Tal como muitas pessoas, preocupa-me a erosão da capacidade humana de agir e a concentração de poder nas mãos de poucas grandes organizações. Quando tratamos a IA como algo mágico, em vez de a compreendermos como sistemas criados por indivíduos com objetivos e preconceitos específicos, tornamo-nos consumidores passivos em vez de utilizadores conscientes. O risco não é apenas que a IA cometa erros, mas que deixemos de pensar por nós próprios. Preocupa-me também a perda de um terreno comum para o discurso democrático, quando cada um pode gerar a sua versão conveniente da realidade; e o modo como a “automação” e os “sistemas inteligentes” podem ser usados como desculpa conveniente para exploração política e económica.
“Na IA Generativa preocupa-me a erosão da capacidade humana de agir e a concentração de poder nas mãos de poucas grandes organizações”
Colabora frequentemente com escolas, universidades e empresas. Que diferenças nota nas conversas sobre IA entre o meio académico e o mundo empresarial?
As instituições académicas estão a lidar com questões fundamentais sobre aprendizagem, conhecimento e desenvolvimento humano, o que conduz a conversas mais ricas sobre o significado da IA para o florescimento humano.
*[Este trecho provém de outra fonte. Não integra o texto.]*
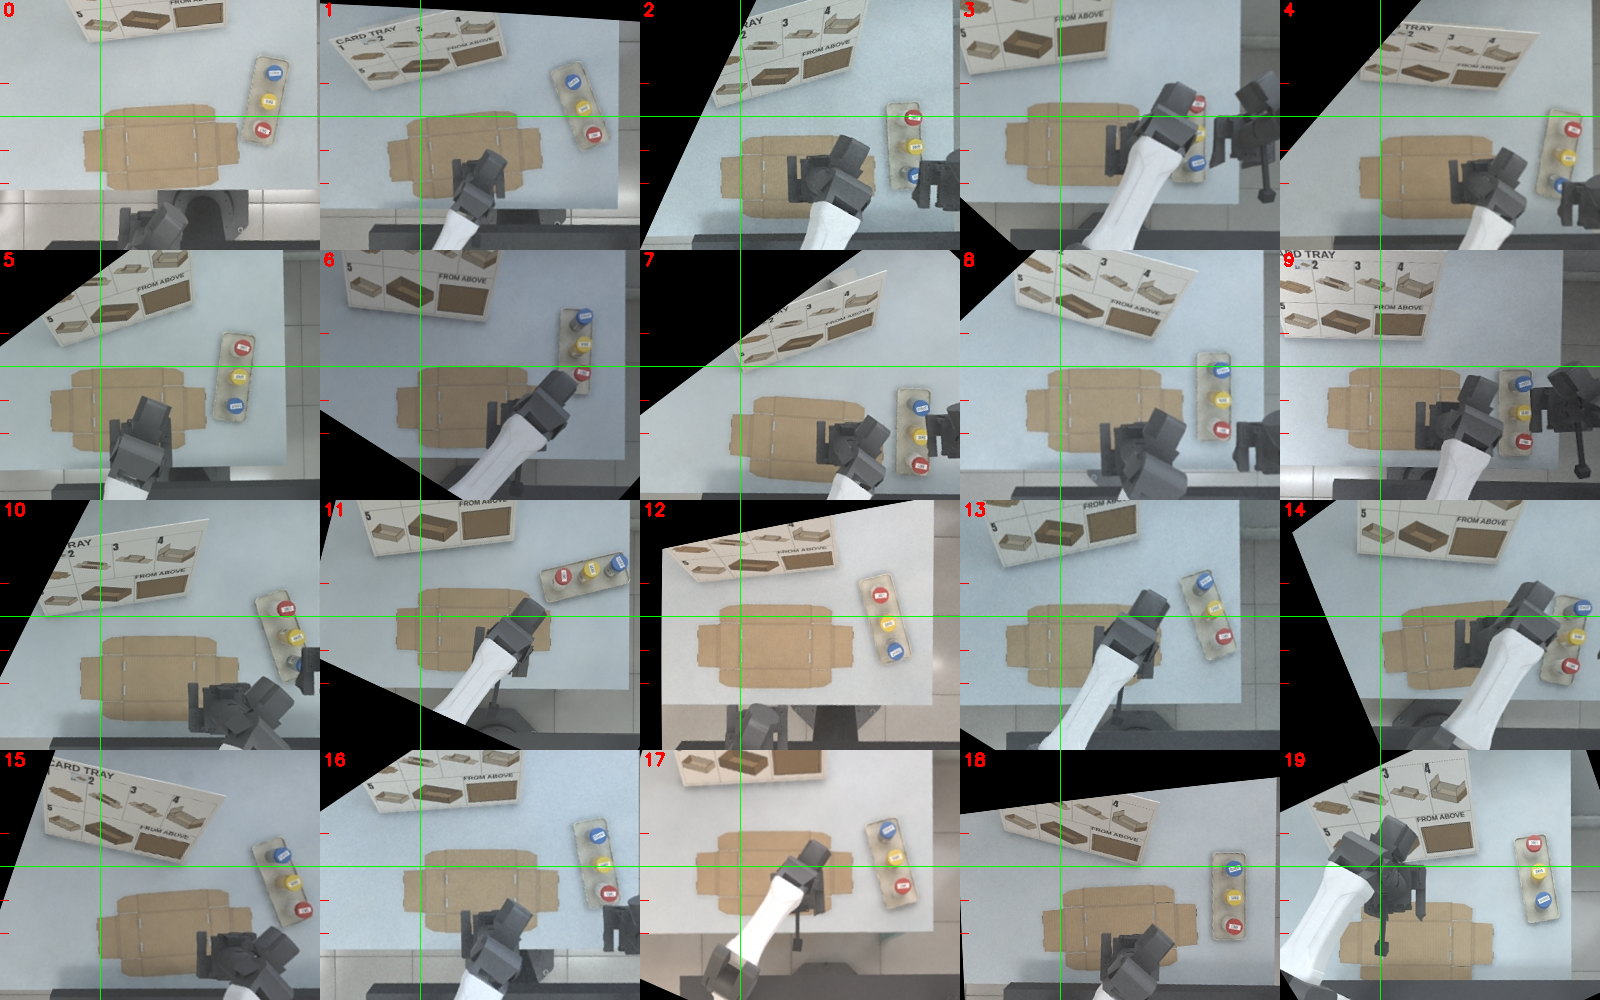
Todavia, podem ser lentas a agir e, por vezes, ficam presas em debates demasiado abstratos. As empresas, por outro lado, estão mais focadas em aplicações práticas e implementação rápida, o que pode gerar experimentação valiosa, mas por vezes sem atenção suficiente às dimensões humanas e éticas. As conversas mais produtivas acontecem quando juntamos estas perspetivas — o rigor académico sobre o que importa com a urgência empresarial de fazer acontecer.
“O risco não é apenas que a IA cometa erros, mas que deixemos de pensar por nós próprios.”
O que o entusiasma mais — e o que o preocupa mais — no futuro próximo da inteligência artificial?
Quanto mais criamos sistemas “inteligentes”, mais somos obrigados a refletir com precisão sobre a nossa própria inteligência e singularidade. Estou muito entusiasmado com a possibilidade de a IA nos ajudar a pensar mais profundamente e não apenas mais depressa — ferramentas que ampliem a criatividade humana, nos ajudem a explorar ideias que não conseguiríamos sozinhos e permitam a mais pessoas envolverem-se com problemas complexos. Da mesma forma, preocupa-me o oposto: utilizações da IA que nos tornem intelectualmente preguiçosos, que concentrem poder de formas que diminuem a ação humana e que sejam tratadas como substitutos e não complementos da sabedoria humana. As máquinas superinteligentes preocupam-me menos. Não penso que um dia “acordem” e decidam dominar o mundo; o que me preocupa é o que as pessoas por detrás delas estão a fazer.
“Quanto mais criamos sistemas ‘inteligentes’, mais somos obrigados a refletir com precisão sobre a nossa própria inteligência e singularidade.”